С десятком человек Виктор трижды обошел скорбно темневшие храмы; шли  молча, понуро, и только уверенный, дружный стук каблуков придавал  священному обряду странный, до неуместности деловитый характер. «В  монастыре много кошек, — вспомнил Виктор слова Сергея Алексеевича, — они  иногда участвуют в крестном ходе», непроизвольно улыбнулся и тут же,  устыдившись, преувеличенно нахмурился — вернул лицу серьезность.
Рябь на озере не улеглась; две серебристые дорожки, отбрасываемые  скудной цепочкой домиков противоположного берега (которые Виктор из-за  красоты окружающего пейзажа сначала принял за дачи), перемигивались  засыпающими бликами.
«Хождение по двору после девяти не благословляется», — покорно прошептал  Виктор один из пунктов монастырских правил и медленно направился к  дому. У входа задержался, недовольно всматриваясь в небо, обложенное  слоистыми тучами: в лучшем случае будет такая же погода, какая  сопровождала Сергея Алексеевича в его неудачном путешествии на Святое  озеро. Виктора настоятель тоже предупредил: если озера долго не будет —  немедля возвращайтесь…

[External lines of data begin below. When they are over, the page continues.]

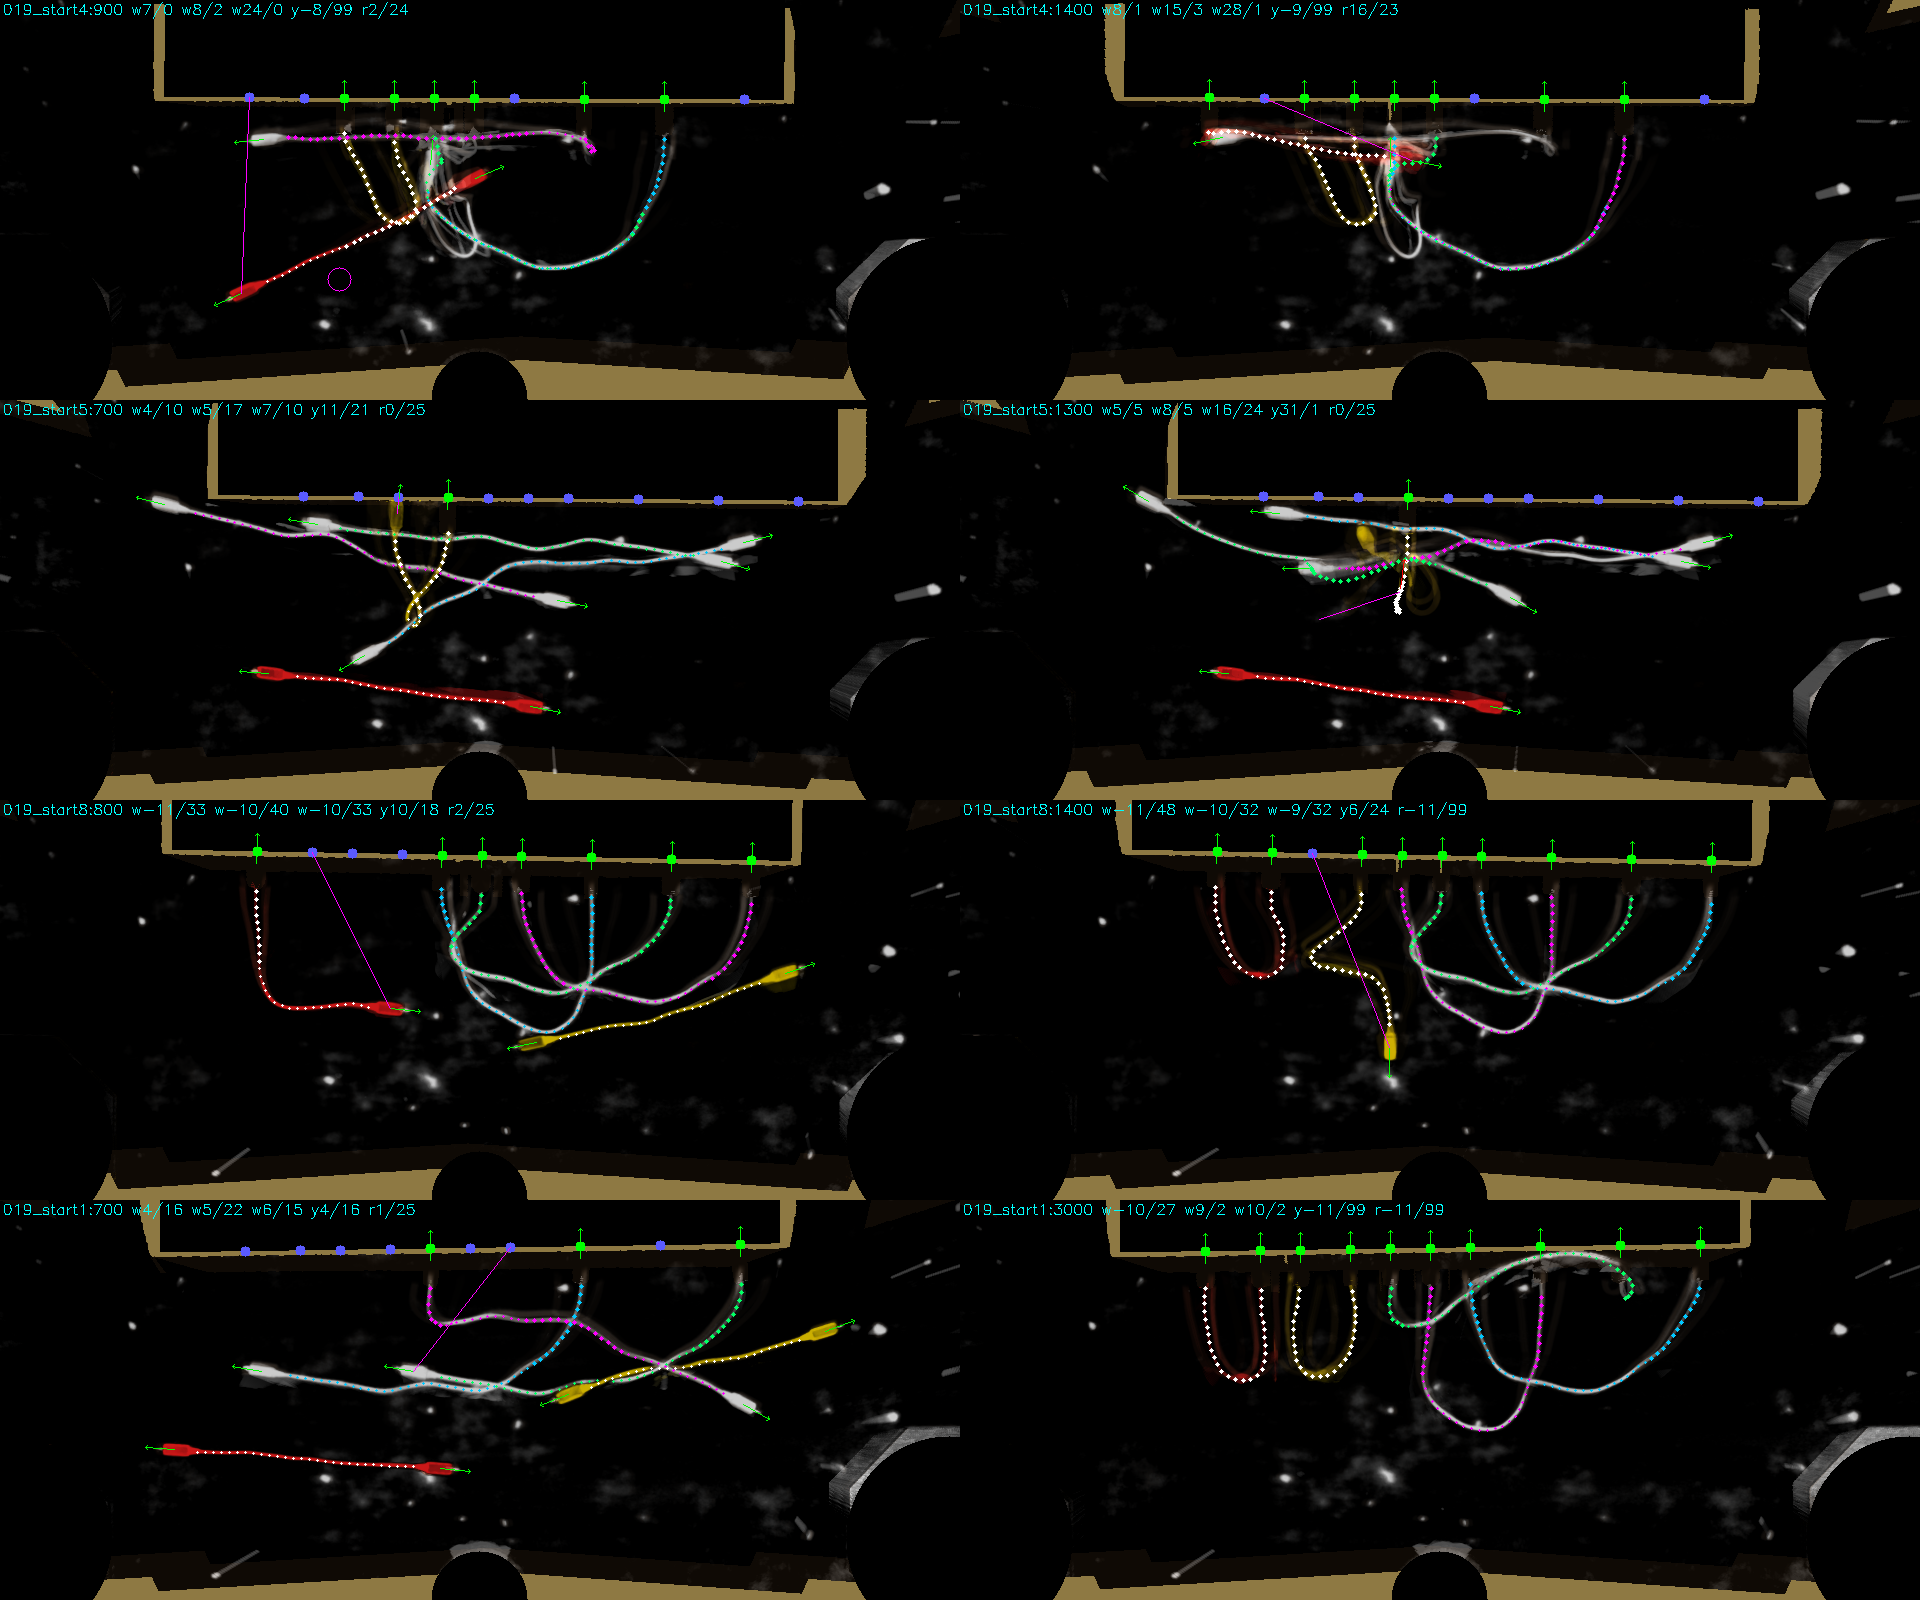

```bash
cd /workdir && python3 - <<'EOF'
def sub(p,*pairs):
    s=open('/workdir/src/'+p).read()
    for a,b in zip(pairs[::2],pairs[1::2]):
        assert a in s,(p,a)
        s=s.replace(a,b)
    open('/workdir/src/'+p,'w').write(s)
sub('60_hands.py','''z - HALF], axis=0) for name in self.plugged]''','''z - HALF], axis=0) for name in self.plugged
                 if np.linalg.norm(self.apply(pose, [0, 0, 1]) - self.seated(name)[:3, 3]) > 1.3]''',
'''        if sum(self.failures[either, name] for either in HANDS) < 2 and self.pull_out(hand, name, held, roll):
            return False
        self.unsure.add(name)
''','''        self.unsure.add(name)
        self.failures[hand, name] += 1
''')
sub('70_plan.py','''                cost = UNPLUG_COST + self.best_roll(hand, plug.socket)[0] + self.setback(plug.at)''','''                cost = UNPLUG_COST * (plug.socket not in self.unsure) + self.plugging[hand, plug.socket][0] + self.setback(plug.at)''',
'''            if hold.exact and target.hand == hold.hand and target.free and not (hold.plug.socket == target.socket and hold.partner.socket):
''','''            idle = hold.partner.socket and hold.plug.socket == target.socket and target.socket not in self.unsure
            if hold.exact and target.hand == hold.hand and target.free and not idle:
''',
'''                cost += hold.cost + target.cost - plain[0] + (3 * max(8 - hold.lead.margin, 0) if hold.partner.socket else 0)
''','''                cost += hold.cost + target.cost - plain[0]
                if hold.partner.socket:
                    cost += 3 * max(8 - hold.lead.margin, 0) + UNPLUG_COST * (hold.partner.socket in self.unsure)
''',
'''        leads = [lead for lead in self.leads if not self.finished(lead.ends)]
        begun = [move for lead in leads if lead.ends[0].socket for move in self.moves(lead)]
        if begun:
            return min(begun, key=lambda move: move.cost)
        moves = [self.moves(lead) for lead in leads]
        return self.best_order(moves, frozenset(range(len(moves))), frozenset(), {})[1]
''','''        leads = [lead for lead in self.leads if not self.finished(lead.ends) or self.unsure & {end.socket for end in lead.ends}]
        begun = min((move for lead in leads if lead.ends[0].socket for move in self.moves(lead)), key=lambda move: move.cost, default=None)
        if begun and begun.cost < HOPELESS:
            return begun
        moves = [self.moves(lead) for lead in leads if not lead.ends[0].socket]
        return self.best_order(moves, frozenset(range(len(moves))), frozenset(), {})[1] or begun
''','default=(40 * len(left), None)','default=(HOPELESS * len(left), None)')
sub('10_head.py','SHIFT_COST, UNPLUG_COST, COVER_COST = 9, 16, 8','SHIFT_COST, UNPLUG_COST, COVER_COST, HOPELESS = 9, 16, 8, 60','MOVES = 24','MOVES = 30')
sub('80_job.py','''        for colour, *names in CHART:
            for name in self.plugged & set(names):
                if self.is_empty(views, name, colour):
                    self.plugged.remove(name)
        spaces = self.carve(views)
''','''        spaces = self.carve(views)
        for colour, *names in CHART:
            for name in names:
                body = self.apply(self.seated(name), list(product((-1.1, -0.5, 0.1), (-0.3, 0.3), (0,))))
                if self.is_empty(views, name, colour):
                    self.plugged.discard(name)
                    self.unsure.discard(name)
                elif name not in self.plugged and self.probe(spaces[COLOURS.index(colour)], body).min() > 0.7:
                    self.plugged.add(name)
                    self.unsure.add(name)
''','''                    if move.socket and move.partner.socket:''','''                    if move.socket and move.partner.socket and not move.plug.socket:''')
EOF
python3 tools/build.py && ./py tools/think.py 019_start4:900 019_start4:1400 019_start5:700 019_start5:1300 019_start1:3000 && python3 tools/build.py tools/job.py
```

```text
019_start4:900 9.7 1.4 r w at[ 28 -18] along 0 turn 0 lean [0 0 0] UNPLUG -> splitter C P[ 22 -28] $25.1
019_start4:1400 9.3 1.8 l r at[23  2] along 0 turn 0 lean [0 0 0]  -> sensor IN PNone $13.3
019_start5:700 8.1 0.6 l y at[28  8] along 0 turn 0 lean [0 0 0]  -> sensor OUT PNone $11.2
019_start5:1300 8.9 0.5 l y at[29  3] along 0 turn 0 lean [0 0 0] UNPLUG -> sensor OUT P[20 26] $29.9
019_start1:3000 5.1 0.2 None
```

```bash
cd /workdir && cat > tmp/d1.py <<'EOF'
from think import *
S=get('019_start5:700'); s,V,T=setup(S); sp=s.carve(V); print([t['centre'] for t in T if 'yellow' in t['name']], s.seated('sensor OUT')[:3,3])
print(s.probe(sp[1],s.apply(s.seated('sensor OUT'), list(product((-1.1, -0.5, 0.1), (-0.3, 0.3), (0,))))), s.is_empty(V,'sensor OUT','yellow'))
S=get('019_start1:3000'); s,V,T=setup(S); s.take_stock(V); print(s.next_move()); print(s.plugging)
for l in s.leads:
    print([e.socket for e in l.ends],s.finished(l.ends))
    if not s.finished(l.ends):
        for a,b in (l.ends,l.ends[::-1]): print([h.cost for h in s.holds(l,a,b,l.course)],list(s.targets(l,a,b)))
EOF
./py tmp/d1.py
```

Монотонные всхлипы дождя, будто не имевшего ни начала, ни конца,  уверенно прорывались сквозь сон… В пять утра в комнату зашел высокий, в  черном, привратник (в его фигуре было что-то будничное, бесстрастное,  непреклонное): ему полагалось будить трудников и паломников к службе.
К полудню дождь успокаивался, однотонно-бледное небо едва заметно  серело, а после и расчистилось. Четче обозначились озеро и лесистые  берега с короткой линией «дачных» домиков. Самое время в путь!
Быстро остались позади две невзрачные, безлюдные деревни, а с ними — и  глубокие, доверху налитые мутной, тщательно взбаламученной водой ухабы.  Дорога пошла наезженная, травянистая, упругая. Погода разъяснялась; на  короткое время повсюду разлилось и сразу повеяло теплом такое мягкое  солнце, словно оно не верило своему появлению, и тут же с запоздалой  торопливостью, в сопровождении порывистого ветра, его сменил пасмурный  свет.
Озеро справа, о котором говорил Сергей Алексеевич, появилось быстро.  Сходящий к нему березово-сосновый лес, казалось, не сумел вовремя  остановиться: ринулся в воду, где и застыл.
Дорога забиралась все выше на угоры; одно за другим протягивались с двух  сторон широкие и длинные, похожие друг на друга озера в желто-оранжевой  оправе прибрежных болот. К ним вплотную подходили березы; за березами,  как по приказу, строились сосны, а позади, уже чуждые берегу, мрачно  темнели остроконечные ели. Когда листва надолго смыкалась, Виктор  угадывал озера по голубоватой, как небо, пустоте, — настолько высоко  поднялась усыпанная иголками дорога. Изредка по склону, влажно пахнущему  грибами, пятнистому от грязно-белого, похожего на плесень, ягеля к ним  сбегали мшистые тропки.
Уже и полтора часа пролетело, а Святое озеро не показывалось — не было  тех самых крестов с ритуальными завязками! На каждом повороте Виктор  напряженно всматривался вперед, но видел лишь тесный коридор глинистой  дороги, гордо-прямые сосны, простоватый, взлохмаченный орешник,  праздничные ели да веселые рябины (они кланялись потемневше-красными  гроздями). С тревогой Виктор подумал не о том, что, пройди он дальше,  его застигнет непроглядная тьма, а о том, что Святое озеро и для него,  пожалуй, оказывается недоступным.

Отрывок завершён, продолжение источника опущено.